Question 1186541
Here's how to calculate the confidence interval for the proportion of ASD in Arizona:

1. **Calculate the sample proportion (p̂):**

   p̂ = (Number of children with ASD) / (Total number of children)
   p̂ = 507 / 32601
   p̂ ≈ 0.01555

2. **Find the critical z-score:**

   *   For a 99% confidence level, alpha (α) is 1 - 0.99 = 0.01.
   *   Since confidence intervals are two-tailed, divide alpha by 2: 0.01 / 2 = 0.005.
   *   Find the z-score that corresponds to 0.005 in each tail (or 0.995 in the center).  Using a z-table or calculator, the z-score is approximately 2.576.

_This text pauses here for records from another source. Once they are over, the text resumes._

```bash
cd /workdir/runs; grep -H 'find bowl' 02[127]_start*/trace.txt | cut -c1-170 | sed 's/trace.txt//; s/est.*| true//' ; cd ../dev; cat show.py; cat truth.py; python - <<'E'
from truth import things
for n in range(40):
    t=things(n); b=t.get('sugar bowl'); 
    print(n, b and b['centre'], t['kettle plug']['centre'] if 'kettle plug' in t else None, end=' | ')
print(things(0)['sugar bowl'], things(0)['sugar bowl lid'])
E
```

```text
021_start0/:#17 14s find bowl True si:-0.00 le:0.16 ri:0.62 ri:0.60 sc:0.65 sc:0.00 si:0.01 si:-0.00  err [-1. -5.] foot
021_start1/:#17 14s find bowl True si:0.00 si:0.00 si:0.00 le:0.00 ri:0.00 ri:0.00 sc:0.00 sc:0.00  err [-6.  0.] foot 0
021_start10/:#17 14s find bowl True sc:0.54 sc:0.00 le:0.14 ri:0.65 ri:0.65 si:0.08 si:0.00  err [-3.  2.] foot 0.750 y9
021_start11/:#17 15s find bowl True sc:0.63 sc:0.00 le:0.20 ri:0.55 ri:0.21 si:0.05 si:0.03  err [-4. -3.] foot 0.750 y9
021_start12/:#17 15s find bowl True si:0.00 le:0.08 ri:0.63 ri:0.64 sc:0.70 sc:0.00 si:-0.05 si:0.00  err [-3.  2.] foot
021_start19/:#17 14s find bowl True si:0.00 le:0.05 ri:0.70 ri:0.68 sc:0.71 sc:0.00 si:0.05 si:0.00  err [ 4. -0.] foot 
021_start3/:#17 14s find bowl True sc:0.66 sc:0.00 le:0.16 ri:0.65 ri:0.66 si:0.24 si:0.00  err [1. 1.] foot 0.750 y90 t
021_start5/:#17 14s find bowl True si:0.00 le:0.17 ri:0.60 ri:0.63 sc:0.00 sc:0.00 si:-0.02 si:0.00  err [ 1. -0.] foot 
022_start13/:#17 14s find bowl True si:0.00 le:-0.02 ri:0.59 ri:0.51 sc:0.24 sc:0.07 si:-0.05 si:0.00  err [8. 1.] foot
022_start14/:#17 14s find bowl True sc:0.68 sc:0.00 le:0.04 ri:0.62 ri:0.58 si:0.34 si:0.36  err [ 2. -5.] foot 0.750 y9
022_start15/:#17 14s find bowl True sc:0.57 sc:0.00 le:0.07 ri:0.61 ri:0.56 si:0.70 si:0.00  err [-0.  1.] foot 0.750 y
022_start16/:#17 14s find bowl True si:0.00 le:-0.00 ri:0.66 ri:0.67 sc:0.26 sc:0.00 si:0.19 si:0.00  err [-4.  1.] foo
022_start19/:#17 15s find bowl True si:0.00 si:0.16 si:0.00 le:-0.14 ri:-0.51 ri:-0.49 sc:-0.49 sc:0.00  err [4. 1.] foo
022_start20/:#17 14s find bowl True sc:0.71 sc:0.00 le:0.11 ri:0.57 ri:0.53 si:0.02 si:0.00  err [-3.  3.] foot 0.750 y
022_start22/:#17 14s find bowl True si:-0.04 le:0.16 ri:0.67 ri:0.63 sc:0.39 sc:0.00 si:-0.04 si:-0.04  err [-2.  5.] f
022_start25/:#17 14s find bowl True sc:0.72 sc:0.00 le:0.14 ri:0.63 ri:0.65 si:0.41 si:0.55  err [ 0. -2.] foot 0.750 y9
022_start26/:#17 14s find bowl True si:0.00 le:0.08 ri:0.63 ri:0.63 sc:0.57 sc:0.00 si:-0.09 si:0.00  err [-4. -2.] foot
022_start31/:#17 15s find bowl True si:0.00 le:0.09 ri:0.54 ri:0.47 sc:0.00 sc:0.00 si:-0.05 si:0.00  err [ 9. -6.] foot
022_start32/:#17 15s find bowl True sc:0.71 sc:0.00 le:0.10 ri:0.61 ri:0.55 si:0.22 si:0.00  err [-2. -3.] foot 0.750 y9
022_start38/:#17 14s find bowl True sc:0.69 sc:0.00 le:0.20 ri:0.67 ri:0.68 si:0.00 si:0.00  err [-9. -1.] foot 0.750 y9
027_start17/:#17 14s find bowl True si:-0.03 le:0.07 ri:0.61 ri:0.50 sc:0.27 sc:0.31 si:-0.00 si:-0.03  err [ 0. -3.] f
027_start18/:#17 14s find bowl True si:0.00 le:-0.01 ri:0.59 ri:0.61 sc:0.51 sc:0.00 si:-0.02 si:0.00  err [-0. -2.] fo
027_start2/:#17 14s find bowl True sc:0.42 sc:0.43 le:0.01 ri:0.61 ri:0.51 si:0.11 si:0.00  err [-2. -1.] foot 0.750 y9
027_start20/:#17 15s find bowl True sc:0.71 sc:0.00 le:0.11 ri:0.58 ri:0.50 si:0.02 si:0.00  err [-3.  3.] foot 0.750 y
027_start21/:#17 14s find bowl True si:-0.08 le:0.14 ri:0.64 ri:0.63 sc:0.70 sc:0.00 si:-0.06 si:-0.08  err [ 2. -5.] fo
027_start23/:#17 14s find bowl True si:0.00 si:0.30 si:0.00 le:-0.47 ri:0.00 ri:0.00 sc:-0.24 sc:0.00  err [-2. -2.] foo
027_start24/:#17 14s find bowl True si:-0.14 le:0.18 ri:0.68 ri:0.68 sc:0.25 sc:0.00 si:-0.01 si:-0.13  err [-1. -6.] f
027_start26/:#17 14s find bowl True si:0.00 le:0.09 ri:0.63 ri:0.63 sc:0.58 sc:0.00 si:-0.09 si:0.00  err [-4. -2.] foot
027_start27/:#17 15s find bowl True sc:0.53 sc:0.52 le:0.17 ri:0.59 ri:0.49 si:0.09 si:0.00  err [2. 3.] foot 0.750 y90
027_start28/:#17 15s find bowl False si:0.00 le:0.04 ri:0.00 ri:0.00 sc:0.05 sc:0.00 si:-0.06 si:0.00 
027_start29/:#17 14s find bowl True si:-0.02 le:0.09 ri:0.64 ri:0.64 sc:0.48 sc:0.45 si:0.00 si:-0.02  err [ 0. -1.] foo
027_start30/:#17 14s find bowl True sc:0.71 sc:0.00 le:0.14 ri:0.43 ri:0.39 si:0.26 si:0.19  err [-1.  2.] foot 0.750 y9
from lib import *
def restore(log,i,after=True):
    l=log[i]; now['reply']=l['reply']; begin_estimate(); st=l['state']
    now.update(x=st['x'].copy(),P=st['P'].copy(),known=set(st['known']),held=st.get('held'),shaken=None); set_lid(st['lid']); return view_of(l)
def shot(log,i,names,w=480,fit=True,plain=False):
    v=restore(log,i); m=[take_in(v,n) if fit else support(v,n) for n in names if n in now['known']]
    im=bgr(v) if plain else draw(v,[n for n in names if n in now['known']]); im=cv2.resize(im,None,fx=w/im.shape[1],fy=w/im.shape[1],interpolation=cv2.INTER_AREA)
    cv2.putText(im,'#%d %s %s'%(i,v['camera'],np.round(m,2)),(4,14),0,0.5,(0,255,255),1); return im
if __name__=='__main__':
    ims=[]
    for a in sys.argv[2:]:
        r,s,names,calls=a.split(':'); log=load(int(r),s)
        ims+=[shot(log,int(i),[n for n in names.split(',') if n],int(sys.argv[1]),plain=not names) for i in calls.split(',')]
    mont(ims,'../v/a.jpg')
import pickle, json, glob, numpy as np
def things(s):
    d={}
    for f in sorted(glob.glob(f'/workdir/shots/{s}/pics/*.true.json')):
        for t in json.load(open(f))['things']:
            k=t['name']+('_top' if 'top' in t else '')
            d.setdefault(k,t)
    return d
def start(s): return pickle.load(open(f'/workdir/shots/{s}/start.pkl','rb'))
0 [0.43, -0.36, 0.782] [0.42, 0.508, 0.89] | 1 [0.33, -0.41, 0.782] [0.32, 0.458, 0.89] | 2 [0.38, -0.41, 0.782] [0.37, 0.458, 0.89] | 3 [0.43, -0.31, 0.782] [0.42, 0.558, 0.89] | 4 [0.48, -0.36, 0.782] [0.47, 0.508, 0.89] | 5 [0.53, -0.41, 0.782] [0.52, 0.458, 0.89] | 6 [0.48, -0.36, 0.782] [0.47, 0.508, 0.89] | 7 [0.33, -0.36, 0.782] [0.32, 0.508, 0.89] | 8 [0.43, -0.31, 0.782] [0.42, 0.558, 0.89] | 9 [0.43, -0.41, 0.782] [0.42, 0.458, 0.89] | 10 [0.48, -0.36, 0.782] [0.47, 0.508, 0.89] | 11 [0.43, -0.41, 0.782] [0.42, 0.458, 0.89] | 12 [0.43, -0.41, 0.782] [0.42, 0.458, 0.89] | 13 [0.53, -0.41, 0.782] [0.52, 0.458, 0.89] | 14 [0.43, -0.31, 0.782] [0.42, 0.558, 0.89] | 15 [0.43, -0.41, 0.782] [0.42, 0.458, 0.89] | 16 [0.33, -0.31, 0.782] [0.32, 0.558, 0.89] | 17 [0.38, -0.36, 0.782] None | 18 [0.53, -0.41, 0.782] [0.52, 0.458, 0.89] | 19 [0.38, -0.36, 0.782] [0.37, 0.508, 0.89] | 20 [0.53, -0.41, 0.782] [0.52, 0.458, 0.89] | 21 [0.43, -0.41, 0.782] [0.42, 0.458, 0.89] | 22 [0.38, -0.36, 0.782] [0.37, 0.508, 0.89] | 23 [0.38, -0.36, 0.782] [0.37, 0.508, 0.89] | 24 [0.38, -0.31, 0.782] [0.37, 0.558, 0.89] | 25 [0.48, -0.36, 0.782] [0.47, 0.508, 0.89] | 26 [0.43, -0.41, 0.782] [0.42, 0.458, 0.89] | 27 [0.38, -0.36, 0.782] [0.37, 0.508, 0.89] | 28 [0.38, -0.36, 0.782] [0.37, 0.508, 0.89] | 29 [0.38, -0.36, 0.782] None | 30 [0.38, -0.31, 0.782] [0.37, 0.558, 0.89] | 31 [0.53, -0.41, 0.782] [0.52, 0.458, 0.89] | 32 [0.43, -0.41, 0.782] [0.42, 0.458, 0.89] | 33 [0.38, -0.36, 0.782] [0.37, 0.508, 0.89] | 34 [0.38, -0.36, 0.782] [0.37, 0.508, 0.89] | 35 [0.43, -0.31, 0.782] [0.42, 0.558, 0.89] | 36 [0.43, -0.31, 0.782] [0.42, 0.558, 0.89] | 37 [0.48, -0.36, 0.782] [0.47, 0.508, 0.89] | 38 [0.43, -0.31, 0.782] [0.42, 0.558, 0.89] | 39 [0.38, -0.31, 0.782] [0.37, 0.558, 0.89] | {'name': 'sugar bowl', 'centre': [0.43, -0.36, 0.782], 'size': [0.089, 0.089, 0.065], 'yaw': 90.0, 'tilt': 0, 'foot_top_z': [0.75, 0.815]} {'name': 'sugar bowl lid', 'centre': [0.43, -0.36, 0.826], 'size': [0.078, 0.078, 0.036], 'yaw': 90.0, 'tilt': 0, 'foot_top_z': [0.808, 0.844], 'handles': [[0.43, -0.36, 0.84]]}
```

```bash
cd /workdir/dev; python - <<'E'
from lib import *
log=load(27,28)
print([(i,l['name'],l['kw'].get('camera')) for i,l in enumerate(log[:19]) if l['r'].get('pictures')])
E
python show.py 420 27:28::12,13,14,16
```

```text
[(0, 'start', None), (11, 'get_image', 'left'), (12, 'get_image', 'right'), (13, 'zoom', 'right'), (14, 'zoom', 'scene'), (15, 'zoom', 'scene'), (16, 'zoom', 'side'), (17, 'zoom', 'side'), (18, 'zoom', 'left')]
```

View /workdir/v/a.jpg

3. **Calculate the standard error (SE):**

   SE = sqrt[ (p̂ * (1 - p̂)) / n ]
   SE = sqrt[ (0.01555 * (1 - 0.01555)) / 32601 ]
   SE ≈ sqrt(0.00000472)
   SE ≈ 0.00217

4. **Calculate the margin of error (ME):**

   ME = z * SE
   ME = 2.576 * 0.00217
   ME ≈ 0.00559

5. **Calculate the confidence interval:**

   Lower Bound = p̂ - ME = 0.01555 - 0.00559 ≈ 0.00996
   Upper Bound = p̂ + ME = 0.01555 + 0.00559 ≈ 0.02114

6. **Express the confidence interval:**

   The 99% confidence interval for the proportion of ASD in Arizona is approximately (0.00996, 0.02114).

**Interpretation:**

We are 99% confident that the true proportion of children in Arizona with ASD in 2008 was between 0.996% and 2.114%.